Remember Jaws? The 70s were simpler, purer times for fans of the monster film genre.
Back then, creature features had a singular monster, tantalisingly teased at in the opening scenes—only for the audience to spend the rest of the film perched in anticipation of the full horror (and pleasure!) of the monster’s complete unveiling.
Suspense, fear, the ability to let the horrors of the mind pre-empt that of the creature itself. No more, with the contemporary shape of our spectacle-driven blockbusters.
Flash-forward to 2014, when not only have we seen the monster in all its enormity (some have even shared their concern at Godzilla’s apparent obesity, be it all in jest) on the film’s poster, but now our monster films are fraught with a collective conscience.
Is it right to depict nature’s creatures as soulless murderers? They have their place in nature, too, right?

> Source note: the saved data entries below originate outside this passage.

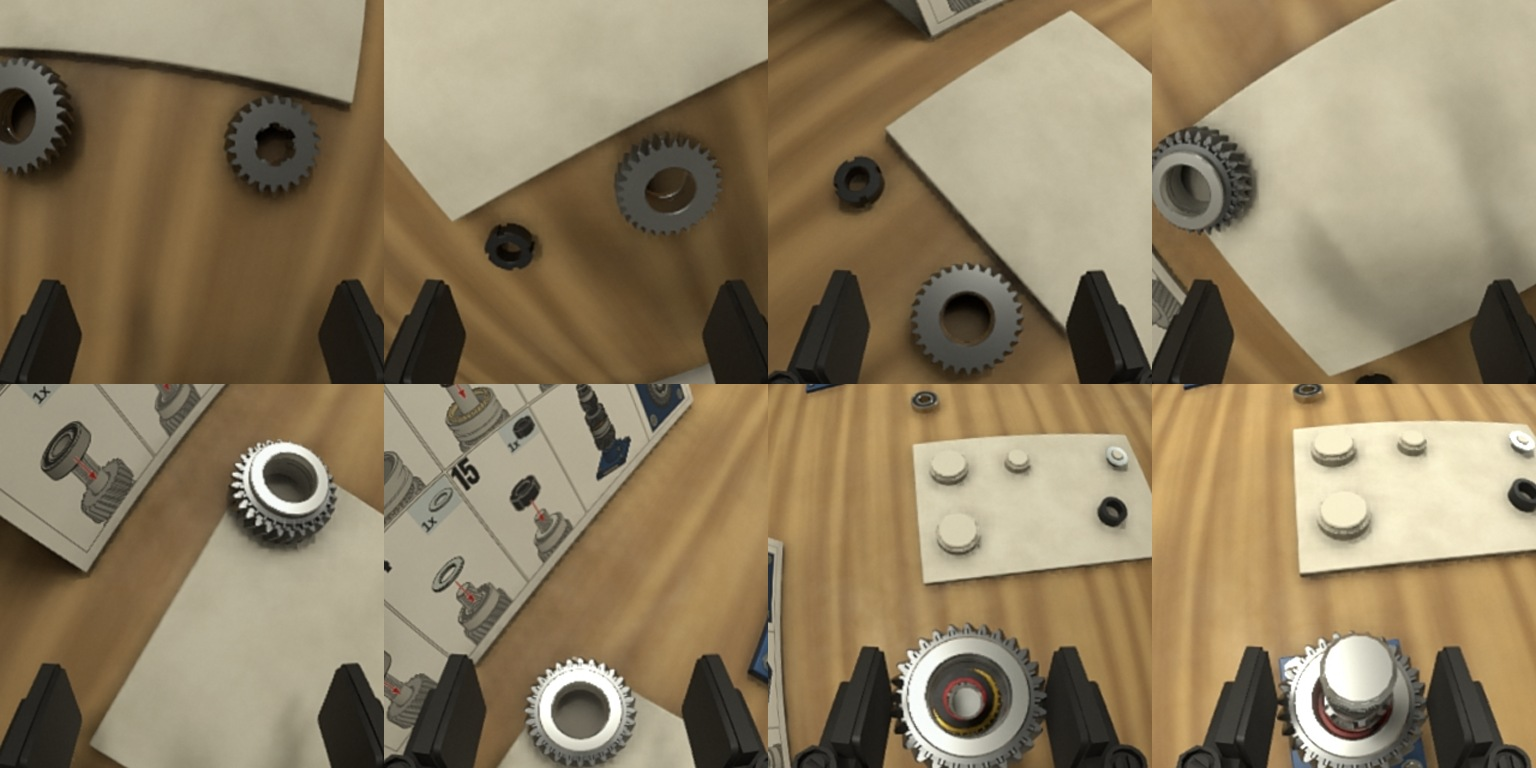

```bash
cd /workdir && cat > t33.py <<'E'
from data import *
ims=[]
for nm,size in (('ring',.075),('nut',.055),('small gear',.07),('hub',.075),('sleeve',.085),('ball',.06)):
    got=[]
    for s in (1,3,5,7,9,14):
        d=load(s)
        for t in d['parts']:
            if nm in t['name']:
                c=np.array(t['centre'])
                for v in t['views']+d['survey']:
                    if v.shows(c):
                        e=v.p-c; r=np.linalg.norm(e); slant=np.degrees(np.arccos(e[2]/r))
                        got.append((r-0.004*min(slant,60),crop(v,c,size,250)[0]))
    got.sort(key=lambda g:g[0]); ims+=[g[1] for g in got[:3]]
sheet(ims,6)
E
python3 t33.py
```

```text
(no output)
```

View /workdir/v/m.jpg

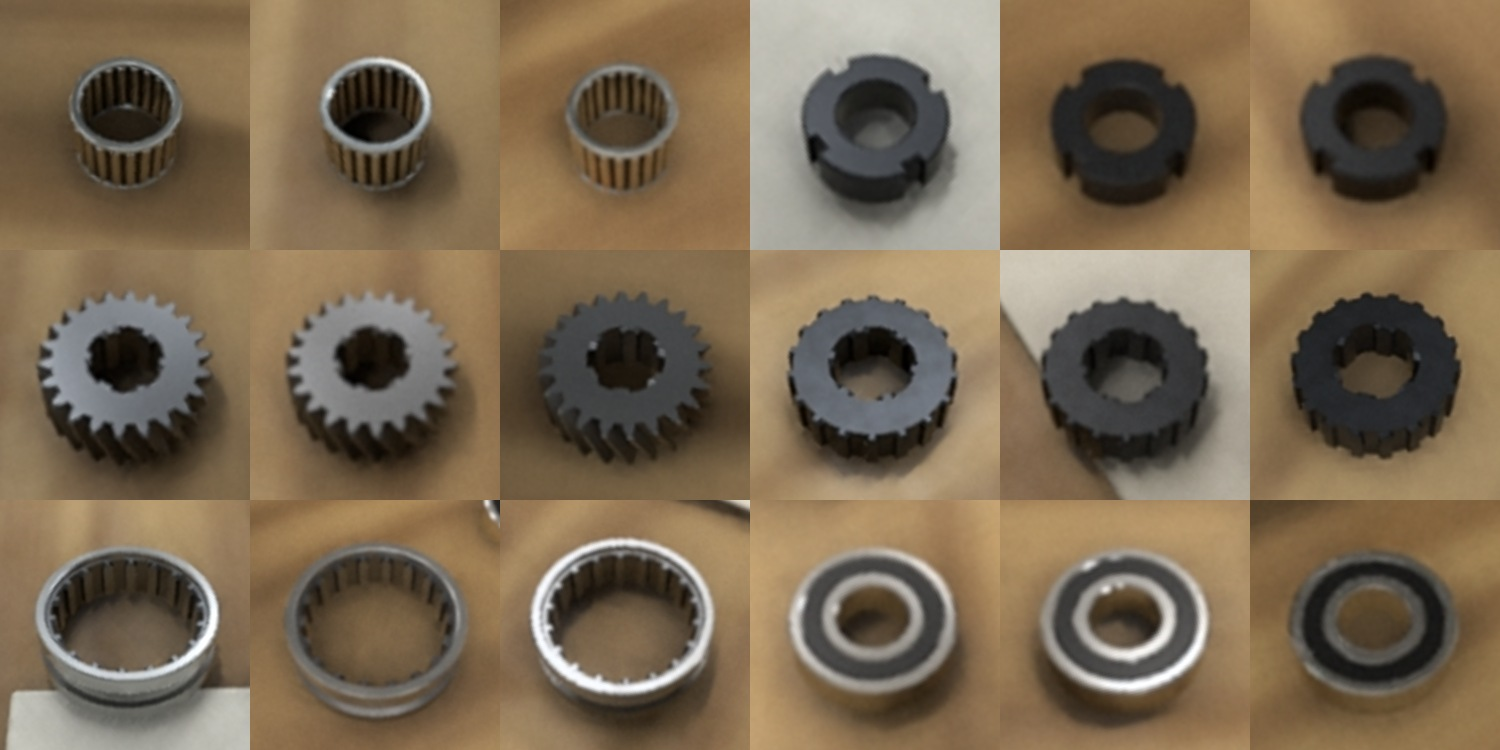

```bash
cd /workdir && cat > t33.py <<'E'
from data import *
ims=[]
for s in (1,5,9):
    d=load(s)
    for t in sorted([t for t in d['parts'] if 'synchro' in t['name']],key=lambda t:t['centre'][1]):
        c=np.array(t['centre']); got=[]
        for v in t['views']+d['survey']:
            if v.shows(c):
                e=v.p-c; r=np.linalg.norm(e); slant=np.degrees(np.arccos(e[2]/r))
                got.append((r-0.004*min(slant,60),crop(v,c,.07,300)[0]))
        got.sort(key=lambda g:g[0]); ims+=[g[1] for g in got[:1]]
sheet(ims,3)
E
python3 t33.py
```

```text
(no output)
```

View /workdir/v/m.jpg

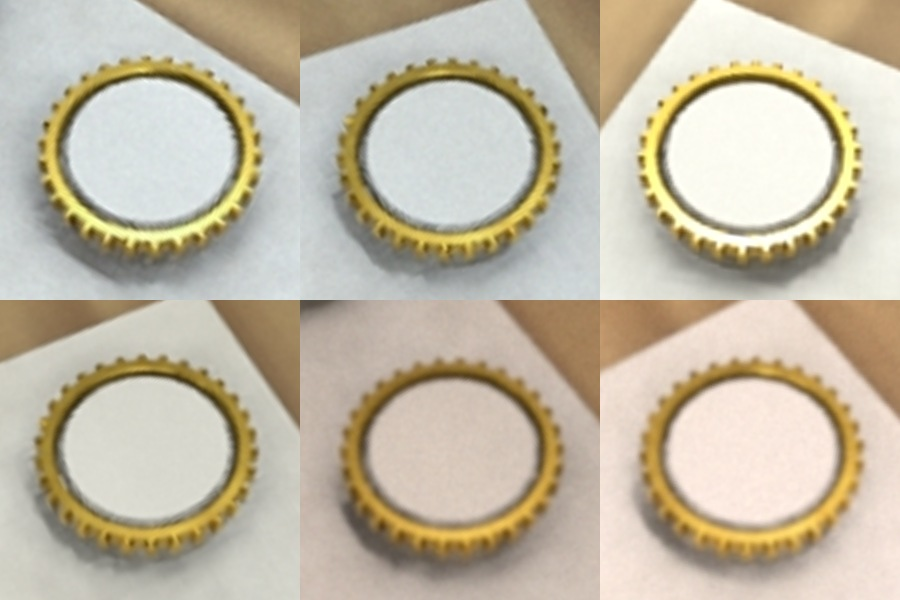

Their own role to play in balancing the eco-system or maintaining order in the animal kingdom… Even as a vegetarian I find this vapid. This is fiction, and it’s ok for a monster to be, well, monstrous!
The great Godzilla, it would seem, is now a hero of the creature world. At least, this is what the latest incarnation of Japan’s famed beast would have us believe.
The film begins with the discovery of an enormous fossil in the Philippines. No dinosaur, this fossil reveals the existence of something greater, larger. At a nuclear plant in Japan, a disaster occurs—but was it natural?
Billed as an earthquake of epic proportions, a scientist named Joe Brody (Bryan Cranston) believes the government is hiding something. His scientific mind tells him to be sceptical, and having lost his wife (a far too fleeting performance by the lovely Juliette Binoche) in the disaster, his life’s purpose is now defined by a relentless search for the truth. And the truth is monstrous.
15 years later, Brody’s son returns to Japan (leaving his young family in San Francisco), to finally bring his father home to both the States and a normal reality. He humours his dad with one final visit to the disaster site, but of course they are not the only ones to return. The pair soon find themselves faced with a monster (billed as a MUTO: a Massive Unidentified Terrestrial Organism), and are recruited by a special team hunting these creatures to capture and kill them.
Enter Godzilla. What follows is a magnificent visual feast that shows off the best of today’s special effects and 3D mastery, in an epic battle that is more monster vs. monster than monster vs. man.
This is an action film, not a horror film—sadly. And as an action film it succeeds in its task. It has left this reviewer wondering: what happened to the kind of suspense that made you jump with fright? Maybe at 60 years of age, Godzilla himself wanted to try something new, but I didn’t.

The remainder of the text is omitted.